Several things to take into account:

Obviously the biggest is budget. What budget is available for replacement of capital equipment?

Next is depreciation - In the US there are strict rules that govern how a company can depreciate capital equipment. Does it make finanacial sense to replace equipment the hasn't been fully depreciated? Rules for office equipment (to include computers) state a 5-year depreciation period.

Obsolescence/recovery of costs - With the rate that technology changes, most computers are considered obsolete after about 3 years. Also unless you have en extremely high-end system, resale value after 3 years is usually not worth the effort involved in trying to recover costs.

However, just because a computer is considered obsolete and has no resale value doesn't mean it isn't still useful. Your actual replacement schedule will probably depend on whether you must make use of your computers throughout a specified depreciation period or whether you have the luxury of replacing computers based solely on obsolescence. Your plan should be such that at the end of a replacement cycle (3 yrs, 5 yrs, or whatever makes sense), all computers have been replaced once. Then you start over again. This is the easy part.

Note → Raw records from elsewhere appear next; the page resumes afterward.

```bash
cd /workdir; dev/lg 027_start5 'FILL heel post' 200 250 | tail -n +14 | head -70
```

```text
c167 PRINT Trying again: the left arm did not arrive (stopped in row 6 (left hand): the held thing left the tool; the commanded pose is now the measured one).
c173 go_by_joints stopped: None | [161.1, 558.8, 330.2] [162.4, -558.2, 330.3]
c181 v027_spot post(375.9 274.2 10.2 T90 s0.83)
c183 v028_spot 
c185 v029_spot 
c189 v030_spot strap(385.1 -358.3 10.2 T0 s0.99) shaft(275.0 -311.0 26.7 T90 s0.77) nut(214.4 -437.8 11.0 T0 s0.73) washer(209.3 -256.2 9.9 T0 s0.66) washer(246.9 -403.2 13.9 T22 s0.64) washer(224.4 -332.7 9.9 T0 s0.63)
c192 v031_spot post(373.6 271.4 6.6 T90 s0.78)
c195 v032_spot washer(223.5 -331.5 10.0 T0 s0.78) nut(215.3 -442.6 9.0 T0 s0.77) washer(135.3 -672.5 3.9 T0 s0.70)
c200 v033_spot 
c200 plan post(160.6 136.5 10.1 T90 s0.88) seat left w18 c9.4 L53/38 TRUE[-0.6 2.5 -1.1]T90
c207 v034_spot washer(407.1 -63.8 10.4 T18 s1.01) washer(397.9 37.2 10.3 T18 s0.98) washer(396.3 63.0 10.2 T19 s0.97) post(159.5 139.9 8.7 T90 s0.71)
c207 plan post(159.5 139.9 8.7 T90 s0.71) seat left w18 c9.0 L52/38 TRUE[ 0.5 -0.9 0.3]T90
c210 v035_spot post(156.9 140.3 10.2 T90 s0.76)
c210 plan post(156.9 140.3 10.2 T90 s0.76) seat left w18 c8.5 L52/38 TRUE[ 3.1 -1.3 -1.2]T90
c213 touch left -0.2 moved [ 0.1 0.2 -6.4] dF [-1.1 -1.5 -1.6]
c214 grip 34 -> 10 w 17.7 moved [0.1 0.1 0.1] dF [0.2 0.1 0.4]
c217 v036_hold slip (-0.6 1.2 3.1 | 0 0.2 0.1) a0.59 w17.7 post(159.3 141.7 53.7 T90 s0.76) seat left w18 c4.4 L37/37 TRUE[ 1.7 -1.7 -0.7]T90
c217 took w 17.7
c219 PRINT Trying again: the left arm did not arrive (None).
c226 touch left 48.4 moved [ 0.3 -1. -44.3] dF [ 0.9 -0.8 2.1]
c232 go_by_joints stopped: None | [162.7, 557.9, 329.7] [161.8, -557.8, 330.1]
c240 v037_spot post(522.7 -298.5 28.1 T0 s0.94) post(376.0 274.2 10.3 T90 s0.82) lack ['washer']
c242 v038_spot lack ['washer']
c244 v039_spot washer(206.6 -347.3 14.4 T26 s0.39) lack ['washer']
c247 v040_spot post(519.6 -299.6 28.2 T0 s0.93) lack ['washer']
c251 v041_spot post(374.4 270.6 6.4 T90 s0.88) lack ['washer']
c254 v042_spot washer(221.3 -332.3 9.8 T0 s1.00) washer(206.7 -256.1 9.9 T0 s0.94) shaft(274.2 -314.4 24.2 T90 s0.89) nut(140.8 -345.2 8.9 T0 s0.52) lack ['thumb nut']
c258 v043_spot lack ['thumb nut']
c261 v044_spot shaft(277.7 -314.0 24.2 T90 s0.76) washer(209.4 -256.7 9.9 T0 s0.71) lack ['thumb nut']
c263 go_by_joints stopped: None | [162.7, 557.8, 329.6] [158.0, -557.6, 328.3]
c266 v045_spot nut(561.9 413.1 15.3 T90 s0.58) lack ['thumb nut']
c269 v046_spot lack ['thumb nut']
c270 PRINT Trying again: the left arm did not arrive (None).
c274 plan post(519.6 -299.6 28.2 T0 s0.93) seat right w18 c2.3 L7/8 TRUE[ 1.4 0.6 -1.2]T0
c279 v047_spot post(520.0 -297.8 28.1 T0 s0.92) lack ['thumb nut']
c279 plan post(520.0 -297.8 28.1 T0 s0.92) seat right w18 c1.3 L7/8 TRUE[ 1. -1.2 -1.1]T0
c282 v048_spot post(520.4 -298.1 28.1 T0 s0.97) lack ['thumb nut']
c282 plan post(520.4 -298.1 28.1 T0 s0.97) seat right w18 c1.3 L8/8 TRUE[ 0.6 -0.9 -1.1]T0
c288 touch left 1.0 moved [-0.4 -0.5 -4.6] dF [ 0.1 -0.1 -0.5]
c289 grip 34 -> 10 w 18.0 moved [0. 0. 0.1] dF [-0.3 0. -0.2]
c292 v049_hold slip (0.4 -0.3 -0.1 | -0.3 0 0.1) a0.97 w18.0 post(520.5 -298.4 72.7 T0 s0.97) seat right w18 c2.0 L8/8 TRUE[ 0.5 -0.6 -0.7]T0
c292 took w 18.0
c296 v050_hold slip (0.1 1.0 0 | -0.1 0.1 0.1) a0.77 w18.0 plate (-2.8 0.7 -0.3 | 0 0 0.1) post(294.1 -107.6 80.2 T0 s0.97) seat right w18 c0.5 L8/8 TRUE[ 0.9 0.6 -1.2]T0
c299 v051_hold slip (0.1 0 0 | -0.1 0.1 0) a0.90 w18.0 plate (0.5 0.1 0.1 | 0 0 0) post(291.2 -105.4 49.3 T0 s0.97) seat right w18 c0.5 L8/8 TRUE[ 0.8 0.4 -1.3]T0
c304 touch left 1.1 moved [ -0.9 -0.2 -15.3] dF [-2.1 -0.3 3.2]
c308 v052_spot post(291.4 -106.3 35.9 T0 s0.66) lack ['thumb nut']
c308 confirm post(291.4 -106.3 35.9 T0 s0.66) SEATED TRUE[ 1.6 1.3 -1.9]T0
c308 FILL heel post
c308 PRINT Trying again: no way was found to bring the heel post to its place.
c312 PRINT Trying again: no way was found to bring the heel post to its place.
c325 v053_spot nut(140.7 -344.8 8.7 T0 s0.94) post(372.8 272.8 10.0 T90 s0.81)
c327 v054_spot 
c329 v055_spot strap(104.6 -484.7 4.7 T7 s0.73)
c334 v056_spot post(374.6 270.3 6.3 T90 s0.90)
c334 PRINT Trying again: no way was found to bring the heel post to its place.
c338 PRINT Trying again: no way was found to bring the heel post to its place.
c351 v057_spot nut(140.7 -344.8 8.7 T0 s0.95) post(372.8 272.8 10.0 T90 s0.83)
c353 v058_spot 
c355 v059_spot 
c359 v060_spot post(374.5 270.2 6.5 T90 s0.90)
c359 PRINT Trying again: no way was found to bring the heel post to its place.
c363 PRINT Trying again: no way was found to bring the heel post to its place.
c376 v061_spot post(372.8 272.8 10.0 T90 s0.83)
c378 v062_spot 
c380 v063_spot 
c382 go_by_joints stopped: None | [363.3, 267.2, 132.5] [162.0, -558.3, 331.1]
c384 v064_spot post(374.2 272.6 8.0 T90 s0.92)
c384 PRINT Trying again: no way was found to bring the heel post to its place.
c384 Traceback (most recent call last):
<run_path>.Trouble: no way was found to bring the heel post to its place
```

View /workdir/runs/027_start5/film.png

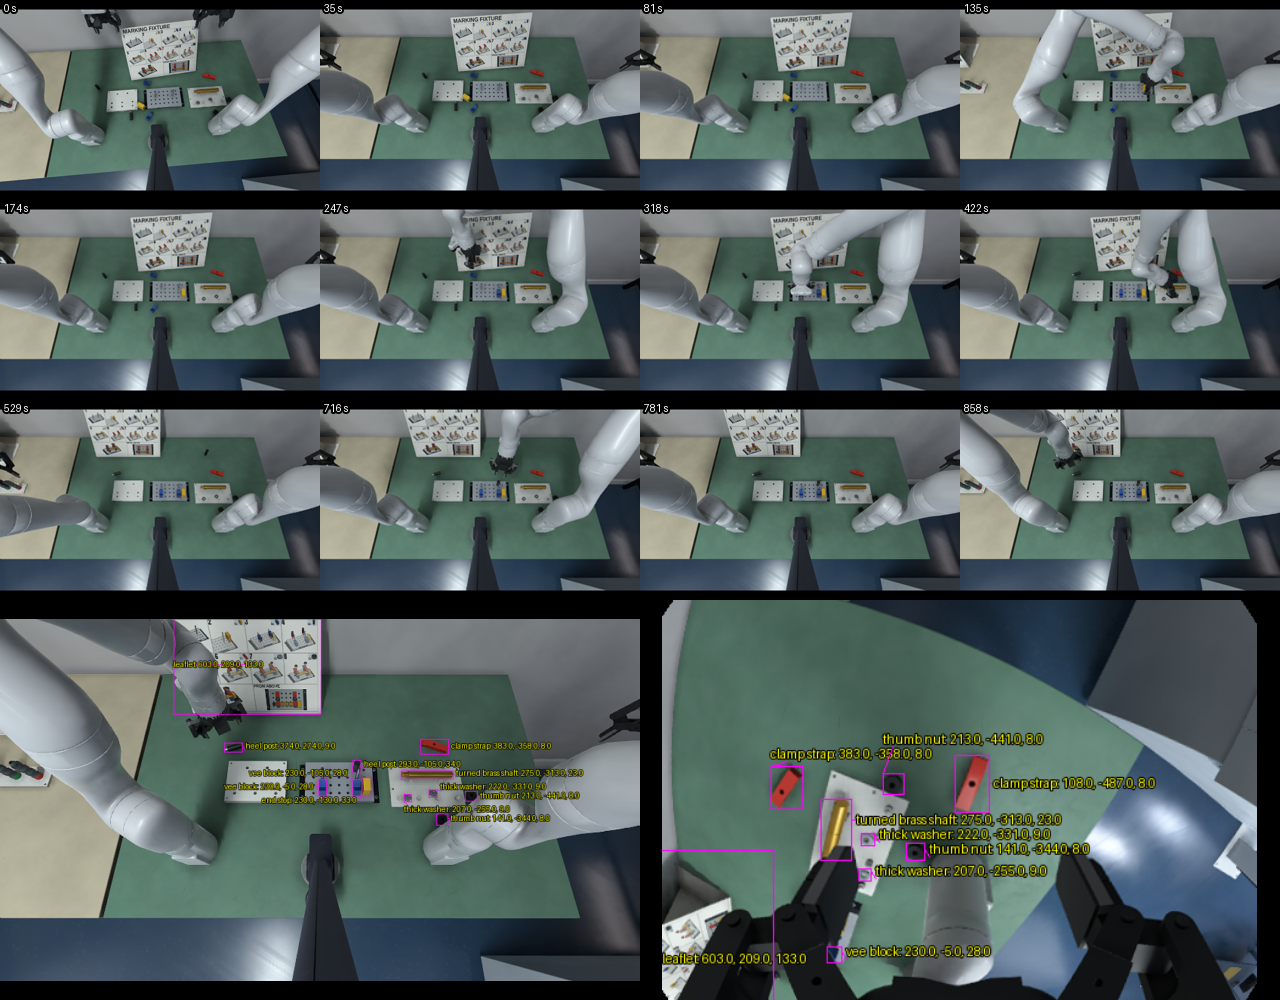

The next part of the plan is harder and usually involves office politics. Once you have determined your schedule, you now need to determine WHO gets the newest computers. Is the Boss going to insist that he have the latest, greatest every year? Do you have have engineers whose work requires that they have the latest, greatest every year? Will you have users squawk loudly and continuously because their computers get changed every year (especially when it is only changed for a "newer" computer, but not the newest)? Will the same computers stay with the same users throughout the computer's lifecycle? That is something you will have to figure out with your management's input.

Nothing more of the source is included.